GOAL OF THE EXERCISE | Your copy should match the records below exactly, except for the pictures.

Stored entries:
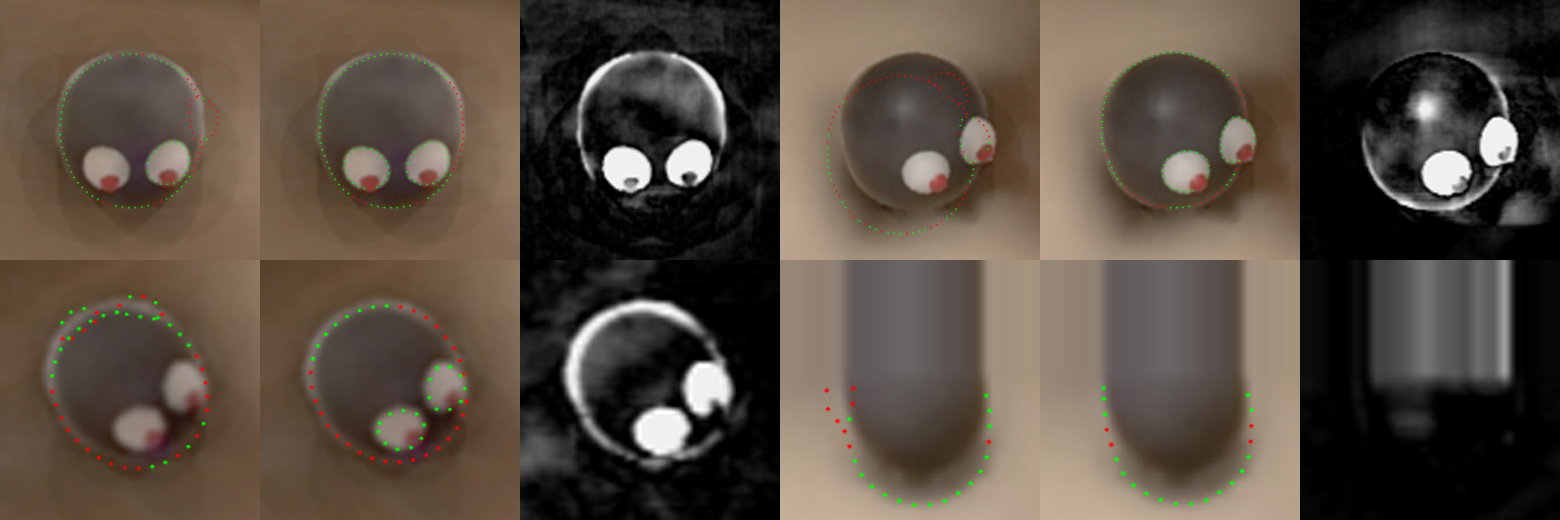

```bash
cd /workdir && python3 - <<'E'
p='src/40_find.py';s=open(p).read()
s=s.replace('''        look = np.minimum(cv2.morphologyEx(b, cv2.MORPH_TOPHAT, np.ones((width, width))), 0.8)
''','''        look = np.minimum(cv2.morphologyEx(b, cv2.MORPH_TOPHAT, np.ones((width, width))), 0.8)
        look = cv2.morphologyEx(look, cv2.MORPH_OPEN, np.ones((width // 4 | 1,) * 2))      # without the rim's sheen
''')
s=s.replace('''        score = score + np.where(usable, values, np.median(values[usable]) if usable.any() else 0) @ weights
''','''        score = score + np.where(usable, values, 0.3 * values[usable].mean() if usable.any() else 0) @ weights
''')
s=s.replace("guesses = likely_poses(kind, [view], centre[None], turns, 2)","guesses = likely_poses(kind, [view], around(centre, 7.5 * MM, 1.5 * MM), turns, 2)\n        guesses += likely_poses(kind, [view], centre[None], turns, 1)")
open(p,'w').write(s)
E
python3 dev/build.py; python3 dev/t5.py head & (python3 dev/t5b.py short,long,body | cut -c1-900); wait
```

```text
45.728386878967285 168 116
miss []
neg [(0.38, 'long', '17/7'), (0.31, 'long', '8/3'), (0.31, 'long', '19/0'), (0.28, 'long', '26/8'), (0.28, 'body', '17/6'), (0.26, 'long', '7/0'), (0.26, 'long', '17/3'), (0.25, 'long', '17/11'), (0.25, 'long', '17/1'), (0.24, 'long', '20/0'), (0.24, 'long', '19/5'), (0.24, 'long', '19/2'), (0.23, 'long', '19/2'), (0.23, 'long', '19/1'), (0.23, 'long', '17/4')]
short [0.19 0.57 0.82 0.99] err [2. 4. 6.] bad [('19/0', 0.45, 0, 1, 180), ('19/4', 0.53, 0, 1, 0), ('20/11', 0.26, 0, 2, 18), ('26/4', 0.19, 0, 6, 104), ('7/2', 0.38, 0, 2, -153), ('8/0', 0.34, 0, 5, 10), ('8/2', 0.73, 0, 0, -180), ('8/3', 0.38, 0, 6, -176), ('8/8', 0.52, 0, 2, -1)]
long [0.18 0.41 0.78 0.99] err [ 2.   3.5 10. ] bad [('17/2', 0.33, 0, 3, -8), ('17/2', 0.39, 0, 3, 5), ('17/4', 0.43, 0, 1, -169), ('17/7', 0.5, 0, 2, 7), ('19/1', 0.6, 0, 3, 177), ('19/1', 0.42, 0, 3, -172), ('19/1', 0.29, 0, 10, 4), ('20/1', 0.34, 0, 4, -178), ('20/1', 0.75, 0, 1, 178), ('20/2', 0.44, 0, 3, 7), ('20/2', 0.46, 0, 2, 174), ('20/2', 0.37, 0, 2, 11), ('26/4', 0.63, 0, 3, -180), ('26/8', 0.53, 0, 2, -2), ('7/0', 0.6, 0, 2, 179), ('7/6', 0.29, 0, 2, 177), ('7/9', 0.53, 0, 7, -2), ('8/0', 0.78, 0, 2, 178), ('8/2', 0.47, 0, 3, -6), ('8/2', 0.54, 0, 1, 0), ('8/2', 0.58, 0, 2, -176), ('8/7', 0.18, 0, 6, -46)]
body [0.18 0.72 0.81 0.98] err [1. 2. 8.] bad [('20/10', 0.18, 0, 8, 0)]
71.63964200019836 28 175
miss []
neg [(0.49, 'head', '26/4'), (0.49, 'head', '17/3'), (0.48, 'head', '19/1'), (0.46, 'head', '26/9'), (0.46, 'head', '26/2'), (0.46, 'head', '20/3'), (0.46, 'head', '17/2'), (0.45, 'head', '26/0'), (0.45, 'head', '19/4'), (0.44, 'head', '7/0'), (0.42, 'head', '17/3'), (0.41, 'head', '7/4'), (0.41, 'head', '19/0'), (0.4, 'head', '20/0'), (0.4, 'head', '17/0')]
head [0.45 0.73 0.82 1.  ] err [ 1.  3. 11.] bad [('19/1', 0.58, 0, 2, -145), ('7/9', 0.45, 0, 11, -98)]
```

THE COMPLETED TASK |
```bash
cd /workdir && python3 - <<'E'
p='src/40_find.py';s=open(p).read()
s=s.replace('''        look = np.minimum(cv2.morphologyEx(b, cv2.MORPH_TOPHAT, np.ones((width, width))), 0.8)
''','''        look = np.minimum(cv2.morphologyEx(b, cv2.MORPH_TOPHAT, np.ones((width, width))), 0.8)
        look = cv2.morphologyEx(look, cv2.MORPH_OPEN, np.ones((width // 4 | 1,) * 2))      # without the rim's sheen
''')
s=s.replace('''        score = score + np.where(usable, values, np.median(values[usable]) if usable.any() else 0) @ weights
''','''        score = score + np.where(usable, values, 0.3 * values[usable].mean() if usable.any() else 0) @ weights
''')
s=s.replace("guesses = likely_poses(kind, [view], centre[None], turns, 2)","guesses = likely_poses(kind, [view], around(centre, 7.5 * MM, 1.5 * MM), turns, 2)\n        guesses += likely_poses(kind, [view], centre[None], turns, 1)")
open(p,'w').write(s)
E
python3 dev/build.py; python3 dev/t5.py head & (python3 dev/t5b.py short,long,body | cut -c1-900); wait
```

```text
45.728386878967285 168 116
miss []
neg [(0.38, 'long', '17/7'), (0.31, 'long', '8/3'), (0.31, 'long', '19/0'), (0.28, 'long', '26/8'), (0.28, 'body', '17/6'), (0.26, 'long', '7/0'), (0.26, 'long', '17/3'), (0.25, 'long', '17/11'), (0.25, 'long', '17/1'), (0.24, 'long', '20/0'), (0.24, 'long', '19/5'), (0.24, 'long', '19/2'), (0.23, 'long', '19/2'), (0.23, 'long', '19/1'), (0.23, 'long', '17/4')]
short [0.19 0.57 0.82 0.99] err [2. 4. 6.] bad [('19/0', 0.45, 0, 1, 180), ('19/4', 0.53, 0, 1, 0), ('20/11', 0.26, 0, 2, 18), ('26/4', 0.19, 0, 6, 104), ('7/2', 0.38, 0, 2, -153), ('8/0', 0.34, 0, 5, 10), ('8/2', 0.73, 0, 0, -180), ('8/3', 0.38, 0, 6, -176), ('8/8', 0.52, 0, 2, -1)]
long [0.18 0.41 0.78 0.99] err [ 2.   3.5 10. ] bad [('17/2', 0.33, 0, 3, -8), ('17/2', 0.39, 0, 3, 5), ('17/4', 0.43, 0, 1, -169), ('17/7', 0.5, 0, 2, 7), ('19/1', 0.6, 0, 3, 177), ('19/1', 0.42, 0, 3, -172), ('19/1', 0.29, 0, 10, 4), ('20/1', 0.34, 0, 4, -178), ('20/1', 0.75, 0, 1, 178), ('20/2', 0.44, 0, 3, 7), ('20/2', 0.46, 0, 2, 174), ('20/2', 0.37, 0, 2, 11), ('26/4', 0.63, 0, 3, -180), ('26/8', 0.53, 0, 2, -2), ('7/0', 0.6, 0, 2, 179), ('7/6', 0.29, 0, 2, 177), ('7/9', 0.53, 0, 7, -2), ('8/0', 0.78, 0, 2, 178), ('8/2', 0.47, 0, 3, -6), ('8/2', 0.54, 0, 1, 0), ('8/2', 0.58, 0, 2, -176), ('8/7', 0.18, 0, 6, -46)]
body [0.18 0.72 0.81 0.98] err [1. 2. 8.] bad [('20/10', 0.18, 0, 8, 0)]
71.63964200019836 28 175
miss []
neg [(0.49, 'head', '26/4'), (0.49, 'head', '17/3'), (0.48, 'head', '19/1'), (0.46, 'head', '26/9'), (0.46, 'head', '26/2'), (0.46, 'head', '20/3'), (0.46, 'head', '17/2'), (0.45, 'head', '26/0'), (0.45, 'head', '19/4'), (0.44, 'head', '7/0'), (0.42, 'head', '17/3'), (0.41, 'head', '7/4'), (0.41, 'head', '19/0'), (0.4, 'head', '20/0'), (0.4, 'head', '17/0')]
head [0.45 0.73 0.82 1.  ] err [ 1.  3. 11.] bad [('19/1', 0.58, 0, 2, -145), ('7/9', 0.45, 0, 11, -98)]
```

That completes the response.